Gothic novels dealt with fantastic and macabre creatures and incidents and often contained supernatural elements. Select Bibliography Dyer, Gary. In English literature, M.
However, at the time Walter Scott — was the most famous poet. Think of Romanticism as an "umbrella term" under which many stylistic themes and values meet and interact; e. These wars, along with the political and social turmoil that went along with them, served as the background for Romanticism.
This is most evident in the aesthetics of romanticism, where the notion of eternal models, a Platonic vision of ideal beauty, which the artist seeks to convey, however imperfectly, on canvas or in sound, is replaced by a passionate belief in spiritual freedom, individual creativity.

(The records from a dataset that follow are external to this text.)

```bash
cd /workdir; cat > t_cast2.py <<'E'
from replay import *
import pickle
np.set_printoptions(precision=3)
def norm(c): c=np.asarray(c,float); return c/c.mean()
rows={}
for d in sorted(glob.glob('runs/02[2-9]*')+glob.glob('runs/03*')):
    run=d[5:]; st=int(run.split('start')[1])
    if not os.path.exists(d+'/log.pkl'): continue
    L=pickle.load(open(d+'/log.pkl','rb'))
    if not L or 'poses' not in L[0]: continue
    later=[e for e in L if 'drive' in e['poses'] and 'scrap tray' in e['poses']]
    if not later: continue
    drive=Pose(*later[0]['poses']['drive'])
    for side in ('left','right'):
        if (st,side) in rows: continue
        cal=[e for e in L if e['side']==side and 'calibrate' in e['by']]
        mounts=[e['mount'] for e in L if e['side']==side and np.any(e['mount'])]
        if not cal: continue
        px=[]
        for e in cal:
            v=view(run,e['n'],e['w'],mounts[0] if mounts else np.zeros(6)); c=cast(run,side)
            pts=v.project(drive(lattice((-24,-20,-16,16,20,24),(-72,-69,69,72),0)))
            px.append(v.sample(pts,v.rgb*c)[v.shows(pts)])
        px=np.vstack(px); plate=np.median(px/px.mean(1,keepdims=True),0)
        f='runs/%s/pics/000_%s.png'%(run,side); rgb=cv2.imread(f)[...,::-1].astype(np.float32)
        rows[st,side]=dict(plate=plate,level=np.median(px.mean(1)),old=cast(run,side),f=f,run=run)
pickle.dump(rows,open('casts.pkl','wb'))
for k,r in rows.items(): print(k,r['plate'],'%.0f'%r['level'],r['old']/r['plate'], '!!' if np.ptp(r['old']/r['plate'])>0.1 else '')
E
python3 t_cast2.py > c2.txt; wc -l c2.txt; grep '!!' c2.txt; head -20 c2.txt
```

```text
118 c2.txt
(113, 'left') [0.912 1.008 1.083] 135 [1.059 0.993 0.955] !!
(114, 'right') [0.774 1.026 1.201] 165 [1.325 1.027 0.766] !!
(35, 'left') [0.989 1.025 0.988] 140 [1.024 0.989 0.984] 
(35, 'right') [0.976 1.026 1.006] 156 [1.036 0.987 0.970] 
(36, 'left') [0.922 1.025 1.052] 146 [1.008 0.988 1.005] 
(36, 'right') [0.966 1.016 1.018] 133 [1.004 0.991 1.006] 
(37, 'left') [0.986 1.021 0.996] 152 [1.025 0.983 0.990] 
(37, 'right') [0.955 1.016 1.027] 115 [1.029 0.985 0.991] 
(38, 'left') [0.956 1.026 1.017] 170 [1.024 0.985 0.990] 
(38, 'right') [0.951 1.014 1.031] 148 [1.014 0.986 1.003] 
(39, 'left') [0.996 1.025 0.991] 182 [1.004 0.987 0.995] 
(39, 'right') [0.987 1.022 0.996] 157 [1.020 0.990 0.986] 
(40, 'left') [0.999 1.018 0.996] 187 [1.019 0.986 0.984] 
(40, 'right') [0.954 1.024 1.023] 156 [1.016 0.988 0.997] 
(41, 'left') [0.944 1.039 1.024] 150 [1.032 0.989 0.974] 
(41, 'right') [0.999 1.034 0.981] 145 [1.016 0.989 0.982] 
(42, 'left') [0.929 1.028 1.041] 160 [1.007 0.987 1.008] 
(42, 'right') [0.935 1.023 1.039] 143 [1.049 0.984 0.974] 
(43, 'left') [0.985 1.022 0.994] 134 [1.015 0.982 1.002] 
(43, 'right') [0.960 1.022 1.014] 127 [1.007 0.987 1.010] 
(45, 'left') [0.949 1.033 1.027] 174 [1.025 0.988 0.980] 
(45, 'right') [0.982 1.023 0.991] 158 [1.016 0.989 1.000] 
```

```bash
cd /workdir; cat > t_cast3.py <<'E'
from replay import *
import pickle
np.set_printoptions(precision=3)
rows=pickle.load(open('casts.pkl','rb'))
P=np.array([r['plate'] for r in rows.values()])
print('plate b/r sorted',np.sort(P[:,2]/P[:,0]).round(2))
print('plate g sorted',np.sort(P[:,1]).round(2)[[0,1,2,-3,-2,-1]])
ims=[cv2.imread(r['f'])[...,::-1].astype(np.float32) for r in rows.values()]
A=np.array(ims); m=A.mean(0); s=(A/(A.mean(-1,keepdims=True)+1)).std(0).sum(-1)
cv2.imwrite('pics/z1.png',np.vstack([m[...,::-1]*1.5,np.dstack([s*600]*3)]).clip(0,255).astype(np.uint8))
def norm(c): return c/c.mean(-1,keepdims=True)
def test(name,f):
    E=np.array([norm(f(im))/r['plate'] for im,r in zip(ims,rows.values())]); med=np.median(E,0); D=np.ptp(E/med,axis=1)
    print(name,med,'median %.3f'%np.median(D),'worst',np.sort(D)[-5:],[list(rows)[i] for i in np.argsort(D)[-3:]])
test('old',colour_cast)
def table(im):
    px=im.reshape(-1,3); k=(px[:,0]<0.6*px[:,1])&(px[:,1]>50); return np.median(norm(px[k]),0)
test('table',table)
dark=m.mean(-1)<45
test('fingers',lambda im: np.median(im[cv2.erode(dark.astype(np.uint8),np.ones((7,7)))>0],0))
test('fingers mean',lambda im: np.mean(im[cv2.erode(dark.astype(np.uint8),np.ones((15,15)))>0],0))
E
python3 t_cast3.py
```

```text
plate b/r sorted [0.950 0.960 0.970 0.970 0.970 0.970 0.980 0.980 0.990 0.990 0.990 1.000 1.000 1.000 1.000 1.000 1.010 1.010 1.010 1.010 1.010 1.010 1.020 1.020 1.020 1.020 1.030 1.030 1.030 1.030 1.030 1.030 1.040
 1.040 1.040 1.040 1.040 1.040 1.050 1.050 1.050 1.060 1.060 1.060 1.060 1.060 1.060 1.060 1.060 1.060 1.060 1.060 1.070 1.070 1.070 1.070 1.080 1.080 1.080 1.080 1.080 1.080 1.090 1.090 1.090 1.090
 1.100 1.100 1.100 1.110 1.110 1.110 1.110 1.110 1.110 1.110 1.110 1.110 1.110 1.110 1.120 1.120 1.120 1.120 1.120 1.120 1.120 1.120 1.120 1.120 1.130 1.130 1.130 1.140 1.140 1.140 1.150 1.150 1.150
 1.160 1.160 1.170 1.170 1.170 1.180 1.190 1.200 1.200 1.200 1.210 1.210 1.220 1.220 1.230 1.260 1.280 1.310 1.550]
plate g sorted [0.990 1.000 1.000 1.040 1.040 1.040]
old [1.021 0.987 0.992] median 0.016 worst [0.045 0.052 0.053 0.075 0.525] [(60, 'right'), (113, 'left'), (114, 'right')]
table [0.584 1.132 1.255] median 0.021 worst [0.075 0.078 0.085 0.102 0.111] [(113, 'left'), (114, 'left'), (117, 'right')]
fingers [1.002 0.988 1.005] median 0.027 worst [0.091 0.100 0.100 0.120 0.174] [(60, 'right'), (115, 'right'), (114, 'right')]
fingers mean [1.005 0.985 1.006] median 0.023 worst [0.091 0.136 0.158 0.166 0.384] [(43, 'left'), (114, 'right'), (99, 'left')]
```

Scott achieved immediate success with his long narrative poem The Lay of the Last Minstrel infollowed by the full epic poem Marmion in Cambridge University Press, Although his fame has been long eclipsed by that of his contemporaries and friends William Wordsworth and Samuel Taylor Coleridge.
The setting of Gothic literature would often be haunted castles among ruins and graveyards in wild landscapes far away from civilization. In Wordsworth dedicated a number of sonnets to the patriotic cause.
For example, a nostalgic past or dramatic future, a distant star or a voice deep inside, a dream desired, denied, but never forgotten.
Nevertheless, when he published his preface to Lyrical Ballads inthe time was ripe for a change: If not realist, late 19th-century art was often extremely detailed, and pride was taken in adding authentic details in a way that earlier Romantics did not trouble with.Romanticism (also known as the Romantic era) was an artistic, literary, musical and intellectual movement that originated in Europe toward the end of the 18th century, and in most areas was at its peak in the approximate period from to Romanticism was characterized by its emphasis on emotion and individualism as well as glorification.
Romantic spirit or style (developed in but not limited to the Romantic era) In everyday modern English, "Romantic" commonly refers to feelings of love, desire, or escape and " romance " is used to describe a love story ("a woman's romance").
English literature - The Romantic period: As a term to cover the most distinctive writers who flourished in the last years of the 18th century and the first decades of the 19th, “Romantic” is indispensable but also a little misleading: there was no self-styled “Romantic movement” at the time, and the great writers of the period did not call themselves Romantics.
Learn period english 12 romantic with free interactive flashcards. Choose from different sets of period english 12 romantic flashcards on Quizlet. Romantic Period in English Literature: - Free download as Powerpoint Presentation .ppt), PDF File .pdf), Text File .txt) or view presentation slides online.
Scribd is the world's largest social reading and publishing site.5/5(5). Romantic Poets “Poetry is the spontaneous overflow of powerful feelings.” – William Wordsworth. Romantic poets believed there was a permanent and interactive bond between the human mind and nature.